The various approaches available are discussed in the Advisory Committee Note and in Harold Sampson Children's Trust v. Linda Gale Sampson 1979 Trust, 2004 WI 57, ¶¶28-32, nn.15-17, 271 Wis. 2d 610. Sub. (5) represents an "intermediate" or "middle ground" approach, which is also an approach taken in a majority of jurisdictions. Clients and lawyers are free to negotiate more stringent precautions when circumstances warrant.
Sub. (5) is not intended to have the effect of overruling any holding in Sampson. Sampson holds that a lawyer's deliberate disclosure, without the consent or knowledge of the client, does not waive the lawyer-client privilege. Neither subpart of sub. (5) alters this rule. Sub. (5)(a) shields certain inadvertent disclosures but does not disturb existing law regarding deliberate disclosures. Deliberate disclosures might come into play under sub. (5)(b), which provides that, when a disclosure is not inadvertent, a privilege forfeiture under sub. (5)(a) may extend to undisclosed communications and information as well. However, such an extension ensues only when fairness warrants. Fairness does not warrant the surrender of additional privileged communications and information if the initial disclosure is neutralized by the Sampson rule.
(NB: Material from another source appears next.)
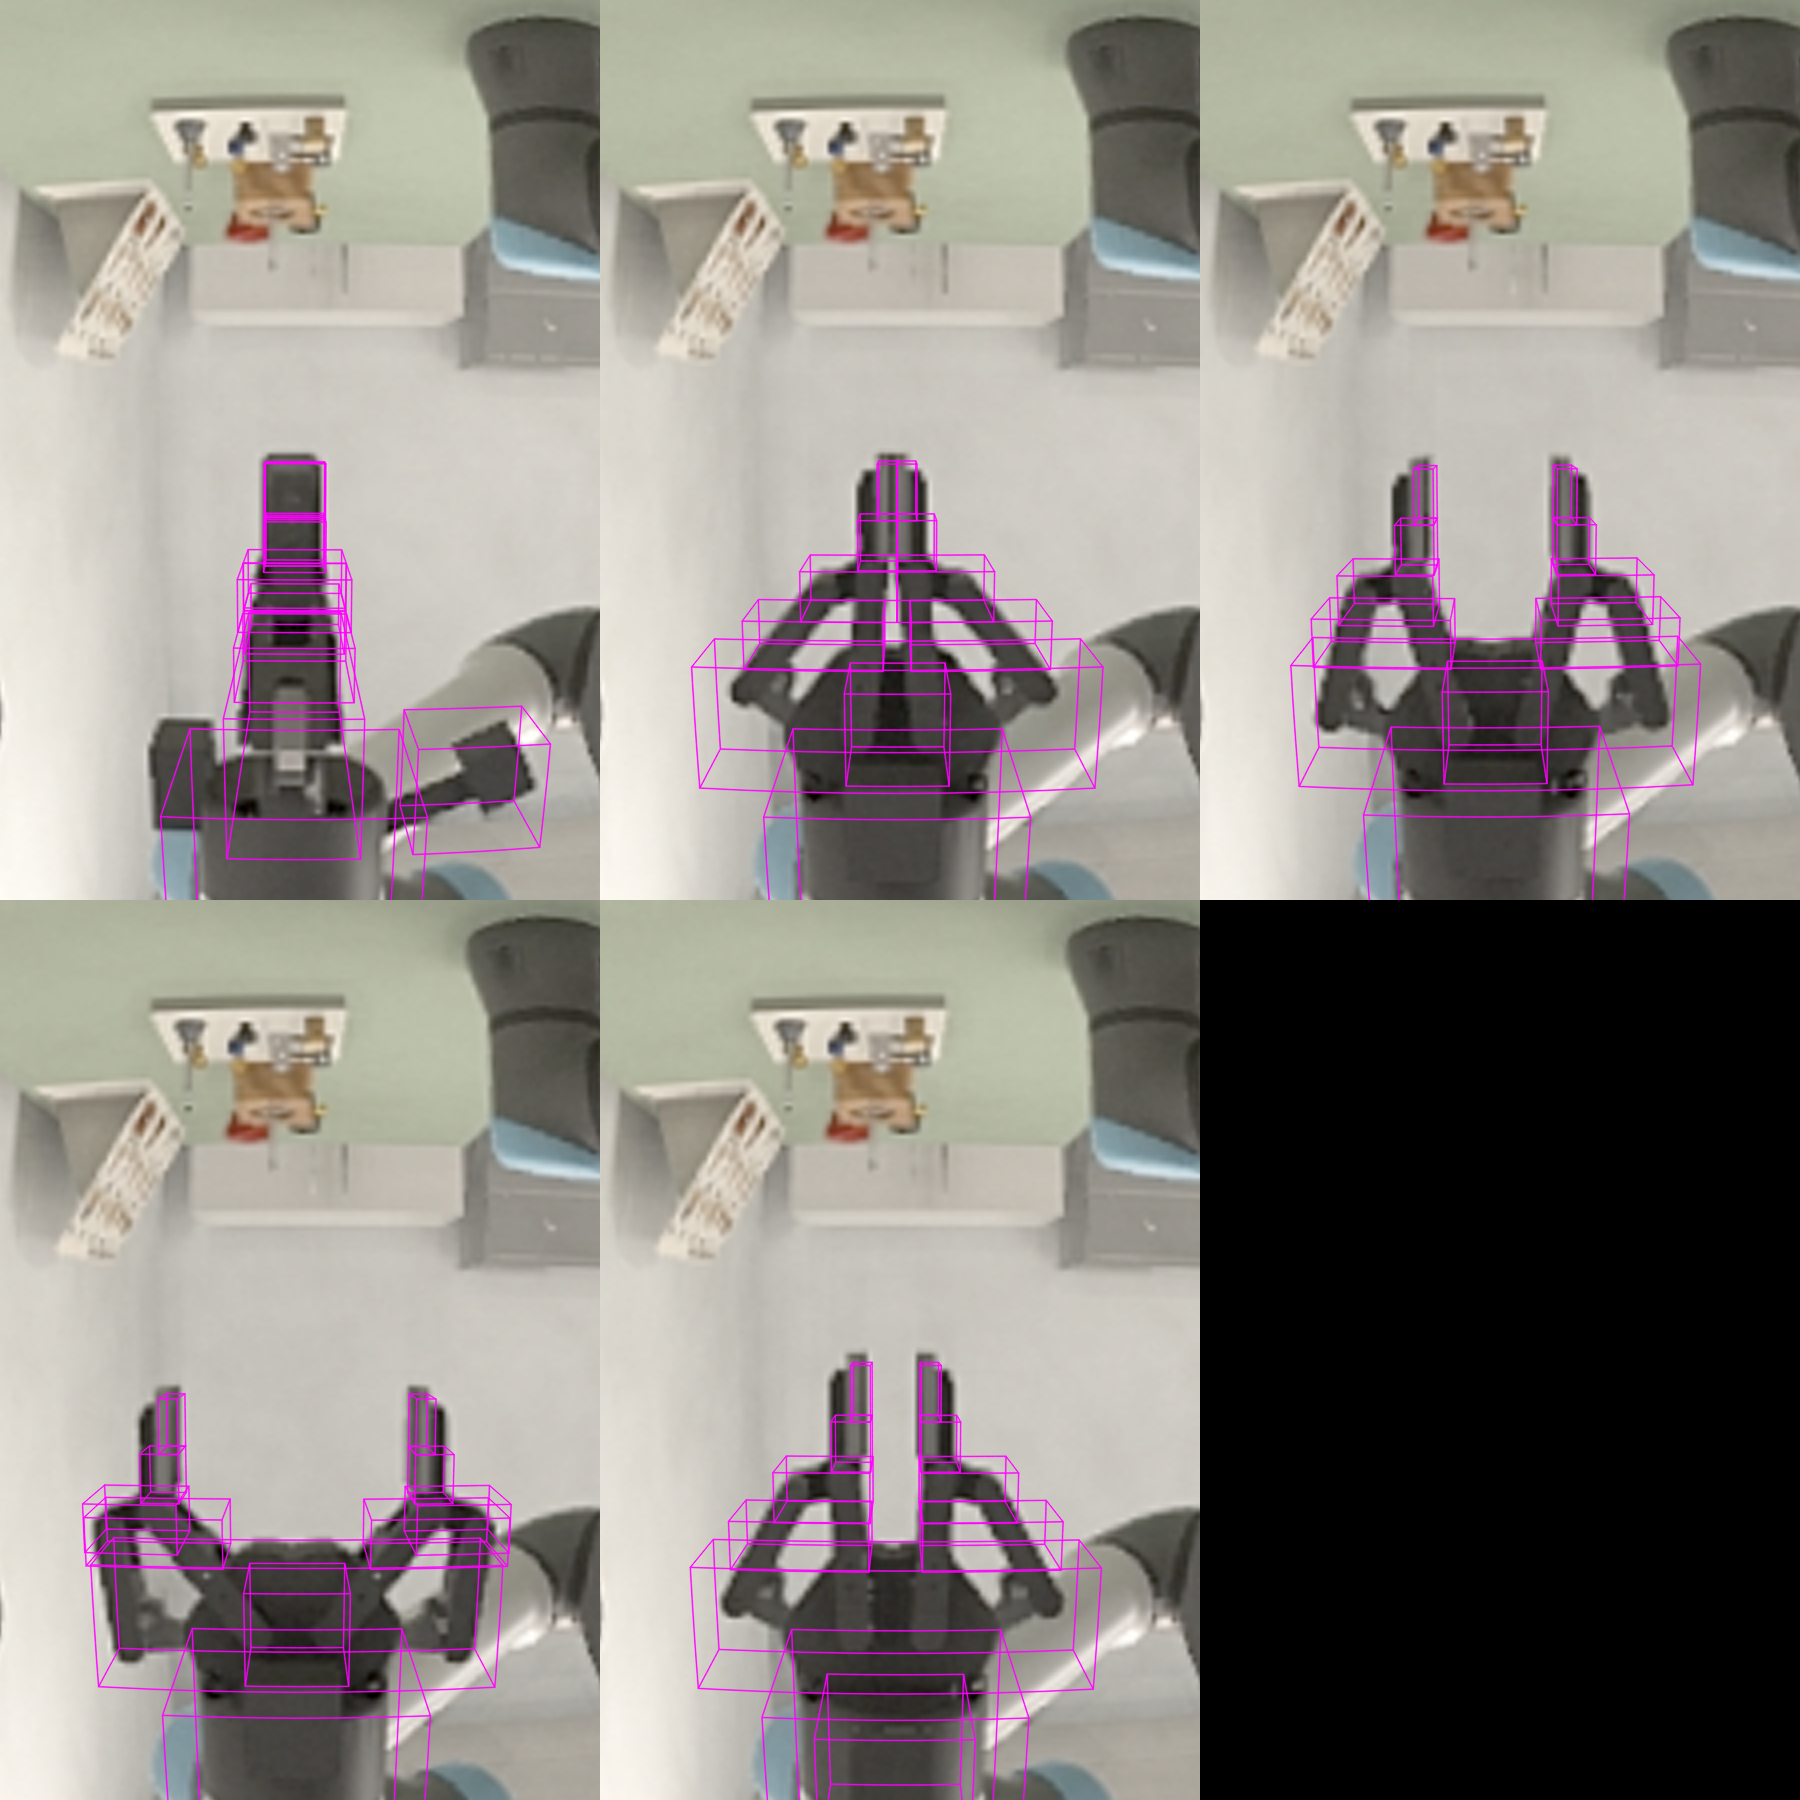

In judging whether the holder of the privilege or protection took reasonable steps to prevent disclosure or to rectify the error, it is appropriate to consider the non-dispositive factors discussed in the Advisory Committee Note: (1) the reasonableness of precautions taken, (2) the time taken to rectify the error, (3) the scope of discovery, (4) the extent of disclosure, (5) the number of documents to be reviewed, (6) the time constraints for production, (7) whether reliable software tools were used to screen documents before production, (8) whether an efficient records management system was in place before litigation; and (9) any overriding issue of fairness.
Measuring the time taken to rectify an inadvertent disclosure should commence when the producing party first learns, or, with reasonable care, should have learned that a disclosure of protected information was made, rather than when the documents were produced. This standard encourages respect for the privilege without greatly increasing the cost of protecting the privilege.
In judging the fourth factor, which requires a court to determine the quantity of inadvertently produced documents, it is appropriate to consider, among other things, the number of documents produced and the percentage of privileged documents produced compared to the total production.
In assessing whether the software tools used to screen documents before production were reliable, it is appropriate, given current technology, to consider whether the producing party designed a search that would distinguish privileged documents from others to be produced and conducted assurance testing before production through methods commonly available and accepted at the time of the review and production.
Sub. (5) employs a distinction drawn lately between the terms "waiver" and "forfeiture." See State v. Ndina, 2009 WI 21, ¶¶28-31, 315 Wis. 2d 653.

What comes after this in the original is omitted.